X = df.iloc[:,:-1].to_numpy()
y = df.iloc[:,-1] #the feature `labs` tells us that there are fourteen different groups of cells
y_counts = Counter(y)
y_counts
Feature labs
tell us there are fourteen groups in our data. Such data is often not available. In other words, in some data, we just have features and no response variable, and our goal is to see if there are groups in the data.
We now try to visualize the 64-dim data. (You can color code the tags provided in the response variable, and color the data points accordingly)
X = StandardScaler().fit_transform(X)
pca = PCA(n_components=2).fit(X)
pca.explained_variance_ratio_
why should we normalize data before using PCA? you can read about it below:
It seems the first two components can only explains about 18% of the variance. Let us not worry about that for now and just plot the data in 2D (just to see how it works)
X_pca = pca.transform(X)
plt.figure()
plt.scatter(X_pca[:,0], X_pca[:,1])
plt.xlabel('pca_first_dim')
plt.ylabel('pca_second_dim')
plt.show()
And, that's it! We just plotted the 64-dim data in 2D space with help of PCA. One thing you may notice here is that the figure in the book is a little bit different. In fact, if you flip the signs of values of the second component of PCA, we will get the figure provided in the book! (I hope we can get some clarification from authors of the book in the nearby future! Or, maybe I made a mistake!! Did I???)
The other thing you may think about is that if PCA can preserve large relative distance among points. Because, if not, then we cannot trust the structures of points in 2D space. PCA can preserve the large pair-wise distances (see StackOverFlow).
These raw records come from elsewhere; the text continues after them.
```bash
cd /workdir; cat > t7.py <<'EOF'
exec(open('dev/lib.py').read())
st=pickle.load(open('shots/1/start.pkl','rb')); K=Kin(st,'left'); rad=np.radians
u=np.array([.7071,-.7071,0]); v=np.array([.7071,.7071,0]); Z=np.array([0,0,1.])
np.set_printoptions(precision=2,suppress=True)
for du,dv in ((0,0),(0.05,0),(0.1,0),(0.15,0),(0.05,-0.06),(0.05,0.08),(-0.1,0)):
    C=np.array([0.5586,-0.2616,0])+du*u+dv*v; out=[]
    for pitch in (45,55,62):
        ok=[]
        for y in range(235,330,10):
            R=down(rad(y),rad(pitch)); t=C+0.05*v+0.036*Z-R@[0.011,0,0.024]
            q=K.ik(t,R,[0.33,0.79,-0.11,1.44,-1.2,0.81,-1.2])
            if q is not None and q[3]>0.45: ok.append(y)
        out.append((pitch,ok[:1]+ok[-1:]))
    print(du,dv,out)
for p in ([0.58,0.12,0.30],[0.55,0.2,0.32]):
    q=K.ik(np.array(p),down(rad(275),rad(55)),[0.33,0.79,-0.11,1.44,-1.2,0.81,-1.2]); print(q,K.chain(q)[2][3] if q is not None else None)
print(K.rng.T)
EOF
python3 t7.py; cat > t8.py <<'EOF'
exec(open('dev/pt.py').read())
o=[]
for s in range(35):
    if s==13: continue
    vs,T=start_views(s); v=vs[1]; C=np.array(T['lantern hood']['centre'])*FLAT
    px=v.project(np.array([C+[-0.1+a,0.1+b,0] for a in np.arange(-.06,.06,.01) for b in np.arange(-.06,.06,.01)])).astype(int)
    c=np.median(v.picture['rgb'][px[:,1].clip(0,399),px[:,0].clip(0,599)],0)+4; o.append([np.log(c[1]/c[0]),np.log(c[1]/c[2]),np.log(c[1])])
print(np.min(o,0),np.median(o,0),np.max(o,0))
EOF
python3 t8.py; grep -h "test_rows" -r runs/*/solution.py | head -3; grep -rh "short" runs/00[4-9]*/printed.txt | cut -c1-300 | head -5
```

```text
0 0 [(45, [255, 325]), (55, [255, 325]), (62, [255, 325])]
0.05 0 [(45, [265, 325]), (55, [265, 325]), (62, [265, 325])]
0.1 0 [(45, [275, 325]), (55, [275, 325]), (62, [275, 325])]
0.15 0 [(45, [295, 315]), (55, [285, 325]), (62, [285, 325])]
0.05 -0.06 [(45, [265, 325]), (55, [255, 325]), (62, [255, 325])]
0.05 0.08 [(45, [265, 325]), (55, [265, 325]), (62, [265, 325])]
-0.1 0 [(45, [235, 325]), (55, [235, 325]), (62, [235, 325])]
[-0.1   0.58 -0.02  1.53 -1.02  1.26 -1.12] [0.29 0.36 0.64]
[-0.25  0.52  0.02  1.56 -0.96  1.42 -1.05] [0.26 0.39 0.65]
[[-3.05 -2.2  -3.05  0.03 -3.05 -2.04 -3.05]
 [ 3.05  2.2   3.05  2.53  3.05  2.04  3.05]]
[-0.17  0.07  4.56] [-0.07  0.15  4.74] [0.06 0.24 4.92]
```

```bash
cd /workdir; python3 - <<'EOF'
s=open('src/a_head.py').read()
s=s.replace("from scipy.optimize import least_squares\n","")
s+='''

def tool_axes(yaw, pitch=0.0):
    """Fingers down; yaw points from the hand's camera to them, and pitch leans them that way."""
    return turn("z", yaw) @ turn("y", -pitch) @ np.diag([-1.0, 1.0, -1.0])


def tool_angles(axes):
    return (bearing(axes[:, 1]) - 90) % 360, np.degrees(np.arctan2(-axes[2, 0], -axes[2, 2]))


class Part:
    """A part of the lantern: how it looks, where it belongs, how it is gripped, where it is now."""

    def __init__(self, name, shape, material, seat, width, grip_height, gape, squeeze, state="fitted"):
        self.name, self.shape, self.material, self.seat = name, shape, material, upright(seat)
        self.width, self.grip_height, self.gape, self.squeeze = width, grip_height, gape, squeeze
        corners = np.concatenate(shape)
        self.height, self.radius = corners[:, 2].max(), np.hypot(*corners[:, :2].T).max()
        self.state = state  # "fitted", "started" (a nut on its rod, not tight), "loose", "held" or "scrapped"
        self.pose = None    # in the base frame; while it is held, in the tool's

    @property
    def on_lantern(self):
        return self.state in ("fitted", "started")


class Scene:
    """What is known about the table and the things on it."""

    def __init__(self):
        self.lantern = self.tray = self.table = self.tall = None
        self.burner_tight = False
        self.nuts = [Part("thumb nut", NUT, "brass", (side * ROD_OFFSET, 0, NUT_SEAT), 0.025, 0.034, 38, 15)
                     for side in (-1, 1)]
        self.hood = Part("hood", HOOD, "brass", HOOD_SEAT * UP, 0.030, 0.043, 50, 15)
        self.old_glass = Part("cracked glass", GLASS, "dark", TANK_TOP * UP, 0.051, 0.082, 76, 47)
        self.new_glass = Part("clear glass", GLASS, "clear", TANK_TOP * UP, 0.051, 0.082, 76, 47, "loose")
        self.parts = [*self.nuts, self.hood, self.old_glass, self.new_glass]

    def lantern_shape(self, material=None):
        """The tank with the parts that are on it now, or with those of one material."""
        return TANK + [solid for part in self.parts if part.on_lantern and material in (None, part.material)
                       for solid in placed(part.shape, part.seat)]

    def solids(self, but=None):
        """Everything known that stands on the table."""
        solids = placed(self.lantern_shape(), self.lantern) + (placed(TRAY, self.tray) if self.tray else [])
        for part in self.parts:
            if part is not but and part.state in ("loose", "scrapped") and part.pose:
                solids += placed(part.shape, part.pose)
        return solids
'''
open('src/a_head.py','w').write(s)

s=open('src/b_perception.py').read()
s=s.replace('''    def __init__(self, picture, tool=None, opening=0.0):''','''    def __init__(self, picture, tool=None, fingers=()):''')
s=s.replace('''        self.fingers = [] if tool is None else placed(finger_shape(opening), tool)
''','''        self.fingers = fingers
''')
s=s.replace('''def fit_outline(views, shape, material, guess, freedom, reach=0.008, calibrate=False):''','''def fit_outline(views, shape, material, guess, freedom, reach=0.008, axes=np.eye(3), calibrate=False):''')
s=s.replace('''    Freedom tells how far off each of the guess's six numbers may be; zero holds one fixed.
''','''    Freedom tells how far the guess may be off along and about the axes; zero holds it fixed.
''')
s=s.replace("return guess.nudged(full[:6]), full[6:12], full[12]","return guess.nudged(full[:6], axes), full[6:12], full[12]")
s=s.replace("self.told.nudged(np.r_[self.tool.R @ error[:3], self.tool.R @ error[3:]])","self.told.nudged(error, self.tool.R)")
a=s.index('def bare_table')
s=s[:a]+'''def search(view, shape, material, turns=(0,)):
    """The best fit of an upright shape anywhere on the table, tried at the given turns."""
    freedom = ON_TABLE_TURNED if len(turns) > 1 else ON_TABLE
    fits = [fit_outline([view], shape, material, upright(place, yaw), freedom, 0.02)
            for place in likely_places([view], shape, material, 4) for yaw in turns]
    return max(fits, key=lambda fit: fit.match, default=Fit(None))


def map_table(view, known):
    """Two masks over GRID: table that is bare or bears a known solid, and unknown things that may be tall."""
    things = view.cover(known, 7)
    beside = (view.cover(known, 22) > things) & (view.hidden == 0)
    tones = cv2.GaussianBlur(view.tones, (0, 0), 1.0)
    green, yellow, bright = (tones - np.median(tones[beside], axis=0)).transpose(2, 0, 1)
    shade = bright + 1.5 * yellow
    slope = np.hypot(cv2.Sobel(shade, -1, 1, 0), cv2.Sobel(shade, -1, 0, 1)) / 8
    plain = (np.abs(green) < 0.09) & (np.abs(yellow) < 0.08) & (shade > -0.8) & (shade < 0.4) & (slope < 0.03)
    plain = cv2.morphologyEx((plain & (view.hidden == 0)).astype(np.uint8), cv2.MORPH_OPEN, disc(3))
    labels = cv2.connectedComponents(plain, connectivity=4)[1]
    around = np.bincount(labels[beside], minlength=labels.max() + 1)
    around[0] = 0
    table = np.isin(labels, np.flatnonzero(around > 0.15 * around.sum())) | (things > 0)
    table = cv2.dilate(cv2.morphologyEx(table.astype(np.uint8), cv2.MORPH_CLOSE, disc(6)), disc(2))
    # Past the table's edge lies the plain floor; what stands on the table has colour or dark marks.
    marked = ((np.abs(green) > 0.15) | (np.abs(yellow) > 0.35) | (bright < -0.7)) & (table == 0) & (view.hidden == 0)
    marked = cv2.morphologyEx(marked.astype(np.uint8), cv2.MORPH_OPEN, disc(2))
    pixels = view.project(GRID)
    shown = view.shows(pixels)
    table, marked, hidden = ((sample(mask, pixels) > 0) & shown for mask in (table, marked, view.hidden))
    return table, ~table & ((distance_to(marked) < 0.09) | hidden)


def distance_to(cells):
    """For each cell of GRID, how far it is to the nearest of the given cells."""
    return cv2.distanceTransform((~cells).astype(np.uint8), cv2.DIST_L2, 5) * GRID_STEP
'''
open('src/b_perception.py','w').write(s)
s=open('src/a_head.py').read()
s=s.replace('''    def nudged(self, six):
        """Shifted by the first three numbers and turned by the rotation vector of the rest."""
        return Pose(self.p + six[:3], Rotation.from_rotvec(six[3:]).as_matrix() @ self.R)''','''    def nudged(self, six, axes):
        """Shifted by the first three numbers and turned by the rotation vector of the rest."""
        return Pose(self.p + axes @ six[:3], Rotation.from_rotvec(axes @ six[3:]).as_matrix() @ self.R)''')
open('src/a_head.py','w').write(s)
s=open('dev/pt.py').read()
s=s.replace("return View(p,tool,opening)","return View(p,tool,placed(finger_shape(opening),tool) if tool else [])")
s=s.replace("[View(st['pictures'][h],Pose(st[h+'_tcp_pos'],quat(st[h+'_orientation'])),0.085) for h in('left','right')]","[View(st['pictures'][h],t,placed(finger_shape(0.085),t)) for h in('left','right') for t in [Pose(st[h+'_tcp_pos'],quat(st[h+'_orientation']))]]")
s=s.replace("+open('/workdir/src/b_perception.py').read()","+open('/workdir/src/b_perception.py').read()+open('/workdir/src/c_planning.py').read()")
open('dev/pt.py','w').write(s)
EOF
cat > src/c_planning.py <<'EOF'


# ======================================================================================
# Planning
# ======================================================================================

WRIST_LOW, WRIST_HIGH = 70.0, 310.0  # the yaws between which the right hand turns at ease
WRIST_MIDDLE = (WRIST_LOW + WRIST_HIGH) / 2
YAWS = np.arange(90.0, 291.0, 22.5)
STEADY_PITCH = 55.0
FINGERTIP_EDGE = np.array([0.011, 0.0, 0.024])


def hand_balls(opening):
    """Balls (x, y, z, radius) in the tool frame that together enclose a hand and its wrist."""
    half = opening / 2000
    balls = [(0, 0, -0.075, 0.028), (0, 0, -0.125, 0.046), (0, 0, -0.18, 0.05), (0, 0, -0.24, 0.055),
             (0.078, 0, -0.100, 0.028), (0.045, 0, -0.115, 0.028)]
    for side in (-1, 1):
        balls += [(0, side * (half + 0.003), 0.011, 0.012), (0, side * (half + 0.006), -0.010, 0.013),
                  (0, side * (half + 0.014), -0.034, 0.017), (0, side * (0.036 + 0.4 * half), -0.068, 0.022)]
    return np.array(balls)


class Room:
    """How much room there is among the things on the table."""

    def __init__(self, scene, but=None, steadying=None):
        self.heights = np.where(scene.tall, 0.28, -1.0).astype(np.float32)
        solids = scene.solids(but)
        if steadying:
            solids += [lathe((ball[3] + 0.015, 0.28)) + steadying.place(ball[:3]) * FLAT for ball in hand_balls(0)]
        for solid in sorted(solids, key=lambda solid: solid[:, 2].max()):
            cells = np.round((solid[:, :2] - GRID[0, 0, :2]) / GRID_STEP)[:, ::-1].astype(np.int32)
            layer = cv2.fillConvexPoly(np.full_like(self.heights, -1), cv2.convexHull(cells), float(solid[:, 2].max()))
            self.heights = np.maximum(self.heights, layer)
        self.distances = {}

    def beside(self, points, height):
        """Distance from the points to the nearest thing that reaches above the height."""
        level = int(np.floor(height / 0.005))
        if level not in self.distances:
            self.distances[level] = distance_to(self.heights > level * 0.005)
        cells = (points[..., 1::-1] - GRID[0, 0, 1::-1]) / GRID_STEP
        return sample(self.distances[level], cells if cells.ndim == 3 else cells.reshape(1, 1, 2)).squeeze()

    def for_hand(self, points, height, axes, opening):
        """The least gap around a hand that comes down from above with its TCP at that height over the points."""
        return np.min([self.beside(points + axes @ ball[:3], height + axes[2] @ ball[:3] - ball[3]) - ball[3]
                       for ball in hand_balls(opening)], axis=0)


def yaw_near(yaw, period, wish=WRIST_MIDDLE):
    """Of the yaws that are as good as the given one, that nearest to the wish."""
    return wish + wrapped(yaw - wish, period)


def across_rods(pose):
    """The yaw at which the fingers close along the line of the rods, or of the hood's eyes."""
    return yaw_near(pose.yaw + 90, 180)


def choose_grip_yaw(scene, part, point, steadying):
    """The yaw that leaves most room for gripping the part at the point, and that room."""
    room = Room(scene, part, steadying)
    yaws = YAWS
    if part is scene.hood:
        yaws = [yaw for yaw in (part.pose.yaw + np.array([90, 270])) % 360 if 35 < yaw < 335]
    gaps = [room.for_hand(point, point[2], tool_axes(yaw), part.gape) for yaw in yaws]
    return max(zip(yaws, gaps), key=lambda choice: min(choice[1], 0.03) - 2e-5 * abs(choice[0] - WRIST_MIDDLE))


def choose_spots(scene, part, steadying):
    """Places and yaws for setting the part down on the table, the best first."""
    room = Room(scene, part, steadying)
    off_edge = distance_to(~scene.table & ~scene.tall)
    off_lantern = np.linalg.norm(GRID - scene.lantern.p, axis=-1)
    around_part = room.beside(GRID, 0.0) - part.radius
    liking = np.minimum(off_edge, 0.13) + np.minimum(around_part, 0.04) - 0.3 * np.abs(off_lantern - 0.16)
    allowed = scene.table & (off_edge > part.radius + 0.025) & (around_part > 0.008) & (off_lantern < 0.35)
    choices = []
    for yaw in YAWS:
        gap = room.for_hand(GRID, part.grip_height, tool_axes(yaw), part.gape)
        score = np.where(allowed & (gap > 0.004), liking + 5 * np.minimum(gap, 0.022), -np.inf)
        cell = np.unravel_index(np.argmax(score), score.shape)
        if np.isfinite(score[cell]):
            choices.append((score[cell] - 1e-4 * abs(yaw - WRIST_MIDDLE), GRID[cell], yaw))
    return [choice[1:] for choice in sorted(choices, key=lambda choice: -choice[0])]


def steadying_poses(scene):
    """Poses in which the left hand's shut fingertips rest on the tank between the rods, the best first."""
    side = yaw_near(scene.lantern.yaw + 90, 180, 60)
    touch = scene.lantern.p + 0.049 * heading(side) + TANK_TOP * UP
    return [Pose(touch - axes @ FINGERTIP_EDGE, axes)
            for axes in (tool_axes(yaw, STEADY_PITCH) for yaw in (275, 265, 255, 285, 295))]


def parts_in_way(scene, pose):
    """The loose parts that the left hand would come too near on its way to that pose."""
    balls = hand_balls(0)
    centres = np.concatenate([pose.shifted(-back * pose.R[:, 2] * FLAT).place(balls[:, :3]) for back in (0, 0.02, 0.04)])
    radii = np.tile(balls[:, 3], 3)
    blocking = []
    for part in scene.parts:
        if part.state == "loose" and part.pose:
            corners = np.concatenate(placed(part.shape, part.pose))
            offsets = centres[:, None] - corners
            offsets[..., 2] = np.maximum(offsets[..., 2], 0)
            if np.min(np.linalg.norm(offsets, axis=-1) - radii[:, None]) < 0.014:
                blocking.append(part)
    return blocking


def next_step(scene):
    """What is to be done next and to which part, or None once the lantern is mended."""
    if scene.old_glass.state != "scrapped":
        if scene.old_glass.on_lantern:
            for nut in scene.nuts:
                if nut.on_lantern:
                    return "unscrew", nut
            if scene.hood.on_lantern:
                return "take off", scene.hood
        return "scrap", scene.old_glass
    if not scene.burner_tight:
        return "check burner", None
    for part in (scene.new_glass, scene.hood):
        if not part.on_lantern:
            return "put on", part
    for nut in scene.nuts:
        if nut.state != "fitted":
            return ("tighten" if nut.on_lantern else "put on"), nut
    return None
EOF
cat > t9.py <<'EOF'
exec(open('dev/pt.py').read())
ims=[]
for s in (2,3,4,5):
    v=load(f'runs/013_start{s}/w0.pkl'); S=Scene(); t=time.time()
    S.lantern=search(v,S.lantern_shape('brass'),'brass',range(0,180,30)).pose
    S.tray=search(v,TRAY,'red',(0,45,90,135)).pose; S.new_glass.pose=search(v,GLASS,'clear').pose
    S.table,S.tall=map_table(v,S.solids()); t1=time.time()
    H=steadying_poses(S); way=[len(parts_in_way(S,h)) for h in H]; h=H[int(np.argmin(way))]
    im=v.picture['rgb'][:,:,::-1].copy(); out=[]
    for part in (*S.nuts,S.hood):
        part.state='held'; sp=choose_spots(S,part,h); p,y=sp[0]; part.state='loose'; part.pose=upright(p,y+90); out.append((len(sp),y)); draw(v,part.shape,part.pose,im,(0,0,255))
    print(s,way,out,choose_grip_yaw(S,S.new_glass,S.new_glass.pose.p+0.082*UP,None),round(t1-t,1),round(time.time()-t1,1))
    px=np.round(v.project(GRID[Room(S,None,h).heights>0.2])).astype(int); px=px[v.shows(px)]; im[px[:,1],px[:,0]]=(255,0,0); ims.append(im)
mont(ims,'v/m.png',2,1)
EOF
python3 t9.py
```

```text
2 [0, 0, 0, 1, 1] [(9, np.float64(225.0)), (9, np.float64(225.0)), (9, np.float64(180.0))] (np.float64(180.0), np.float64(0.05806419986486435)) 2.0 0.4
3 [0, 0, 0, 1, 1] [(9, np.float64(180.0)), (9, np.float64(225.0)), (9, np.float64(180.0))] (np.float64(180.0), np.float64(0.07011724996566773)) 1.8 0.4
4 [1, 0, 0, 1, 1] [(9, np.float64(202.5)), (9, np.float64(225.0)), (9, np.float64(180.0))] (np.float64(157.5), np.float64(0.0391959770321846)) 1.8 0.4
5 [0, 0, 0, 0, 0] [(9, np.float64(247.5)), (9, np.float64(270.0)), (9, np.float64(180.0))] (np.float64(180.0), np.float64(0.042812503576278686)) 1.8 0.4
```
So, it can help us understand the overal structure of groups in the data.
-
Read .csv data:
df = pd.read_csv(.., index_col = None)
-
see data table:
df.head()
--> see shape:df.shape
-
see distribution of numerical data:
df.hist()
#see historgram of each numerical feature -
count tags in categorical data:
collections.Counter(X[cat_feature])
-
get numerical data:
df._get_numeric_data()
-
Get X and y:
X = df.iloc[:,:-1]; y = df.iloc[:,-1]
(if label is the last column and all other columns are features)
-
Take avg of y w.r.t values/tags in a feature:
y.groupby(X[feature]).mean()
-
create groups of observation w.r.t values/tags:
groups = y.groups(X[feature])
-->for i, (key, item) in enumerate(groups): ...
-
Drop (almost) constant features: use
collections.Counter()
to discover those features -->df.drop(almost-constant features)
- relationship between a feature and y: plot y-x (if y continuous) and if y is tags (e.g. yes/no), we can plot boxplot values of x of observations with response yes, and the boxplot of x of observations with respons no.